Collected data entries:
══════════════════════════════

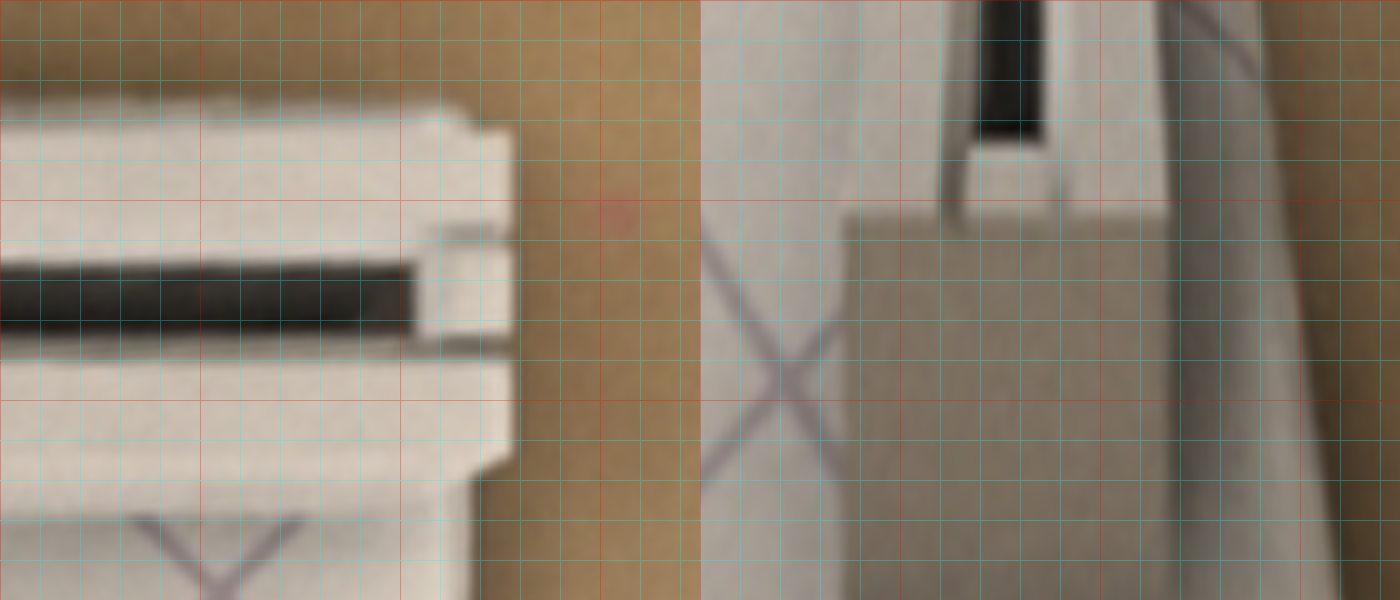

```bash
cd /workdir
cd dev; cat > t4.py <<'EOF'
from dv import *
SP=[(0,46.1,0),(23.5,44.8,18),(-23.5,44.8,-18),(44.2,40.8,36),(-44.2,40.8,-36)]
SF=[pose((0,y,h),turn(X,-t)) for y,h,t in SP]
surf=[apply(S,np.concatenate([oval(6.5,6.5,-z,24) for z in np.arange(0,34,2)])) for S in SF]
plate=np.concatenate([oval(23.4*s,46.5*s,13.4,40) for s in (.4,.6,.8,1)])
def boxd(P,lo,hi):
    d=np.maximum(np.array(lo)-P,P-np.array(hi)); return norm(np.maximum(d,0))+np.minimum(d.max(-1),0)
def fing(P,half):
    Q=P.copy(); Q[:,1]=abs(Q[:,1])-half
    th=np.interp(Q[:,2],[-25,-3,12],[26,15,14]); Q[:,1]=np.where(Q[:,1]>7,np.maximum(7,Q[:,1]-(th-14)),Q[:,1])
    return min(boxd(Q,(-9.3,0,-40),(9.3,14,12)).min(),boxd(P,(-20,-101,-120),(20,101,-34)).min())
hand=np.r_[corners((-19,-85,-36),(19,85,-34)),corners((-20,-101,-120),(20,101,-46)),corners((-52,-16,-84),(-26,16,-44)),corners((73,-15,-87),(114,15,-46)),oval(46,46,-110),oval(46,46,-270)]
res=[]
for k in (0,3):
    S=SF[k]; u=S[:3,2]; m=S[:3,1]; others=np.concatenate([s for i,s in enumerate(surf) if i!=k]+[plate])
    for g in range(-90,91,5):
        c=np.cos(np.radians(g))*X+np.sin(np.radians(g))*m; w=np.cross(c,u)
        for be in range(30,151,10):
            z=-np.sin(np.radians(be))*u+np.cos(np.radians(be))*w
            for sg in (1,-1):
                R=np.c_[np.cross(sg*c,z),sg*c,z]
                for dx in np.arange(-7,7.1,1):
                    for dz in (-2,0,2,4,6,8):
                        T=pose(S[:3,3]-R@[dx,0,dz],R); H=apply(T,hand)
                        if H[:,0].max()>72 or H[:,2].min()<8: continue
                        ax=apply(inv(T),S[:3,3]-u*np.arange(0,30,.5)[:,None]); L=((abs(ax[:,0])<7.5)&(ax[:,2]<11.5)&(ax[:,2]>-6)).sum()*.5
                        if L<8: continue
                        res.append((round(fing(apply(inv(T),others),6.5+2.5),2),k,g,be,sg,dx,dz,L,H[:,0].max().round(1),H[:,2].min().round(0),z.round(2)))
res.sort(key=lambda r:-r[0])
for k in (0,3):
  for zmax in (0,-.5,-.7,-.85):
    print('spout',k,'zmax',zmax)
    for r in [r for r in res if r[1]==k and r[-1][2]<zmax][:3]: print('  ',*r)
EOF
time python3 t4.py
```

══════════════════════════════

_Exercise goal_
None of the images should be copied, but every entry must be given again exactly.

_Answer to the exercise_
```bash
cd /workdir
cd dev; cat > t4.py <<'EOF'
from dv import *
SP=[(0,46.1,0),(23.5,44.8,18),(-23.5,44.8,-18),(44.2,40.8,36),(-44.2,40.8,-36)]
SF=[pose((0,y,h),turn(X,-t)) for y,h,t in SP]
surf=[apply(S,np.concatenate([oval(6.5,6.5,-z,24) for z in np.arange(0,34,2)])) for S in SF]
plate=np.concatenate([oval(23.4*s,46.5*s,13.4,40) for s in (.4,.6,.8,1)])
def boxd(P,lo,hi):
    d=np.maximum(np.array(lo)-P,P-np.array(hi)); return norm(np.maximum(d,0))+np.minimum(d.max(-1),0)
def fing(P,half):
    Q=P.copy(); Q[:,1]=abs(Q[:,1])-half
    th=np.interp(Q[:,2],[-25,-3,12],[26,15,14]); Q[:,1]=np.where(Q[:,1]>7,np.maximum(7,Q[:,1]-(th-14)),Q[:,1])
    return min(boxd(Q,(-9.3,0,-40),(9.3,14,12)).min(),boxd(P,(-20,-101,-120),(20,101,-34)).min())
hand=np.r_[corners((-19,-85,-36),(19,85,-34)),corners((-20,-101,-120),(20,101,-46)),corners((-52,-16,-84),(-26,16,-44)),corners((73,-15,-87),(114,15,-46)),oval(46,46,-110),oval(46,46,-270)]
res=[]
for k in (0,3):
    S=SF[k]; u=S[:3,2]; m=S[:3,1]; others=np.concatenate([s for i,s in enumerate(surf) if i!=k]+[plate])
    for g in range(-90,91,5):
        c=np.cos(np.radians(g))*X+np.sin(np.radians(g))*m; w=np.cross(c,u)
        for be in range(30,151,10):
            z=-np.sin(np.radians(be))*u+np.cos(np.radians(be))*w
            for sg in (1,-1):
                R=np.c_[np.cross(sg*c,z),sg*c,z]
                for dx in np.arange(-7,7.1,1):
                    for dz in (-2,0,2,4,6,8):
                        T=pose(S[:3,3]-R@[dx,0,dz],R); H=apply(T,hand)
                        if H[:,0].max()>72 or H[:,2].min()<8: continue
                        ax=apply(inv(T),S[:3,3]-u*np.arange(0,30,.5)[:,None]); L=((abs(ax[:,0])<7.5)&(ax[:,2]<11.5)&(ax[:,2]>-6)).sum()*.5
                        if L<8: continue
                        res.append((round(fing(apply(inv(T),others),6.5+2.5),2),k,g,be,sg,dx,dz,L,H[:,0].max().round(1),H[:,2].min().round(0),z.round(2)))
res.sort(key=lambda r:-r[0])
for k in (0,3):
  for zmax in (0,-.5,-.7,-.85):
    print('spout',k,'zmax',zmax)
    for r in [r for r in res if r[1]==k and r[-1][2]<zmax][:3]: print('  ',*r)
EOF
time python3 t4.py
```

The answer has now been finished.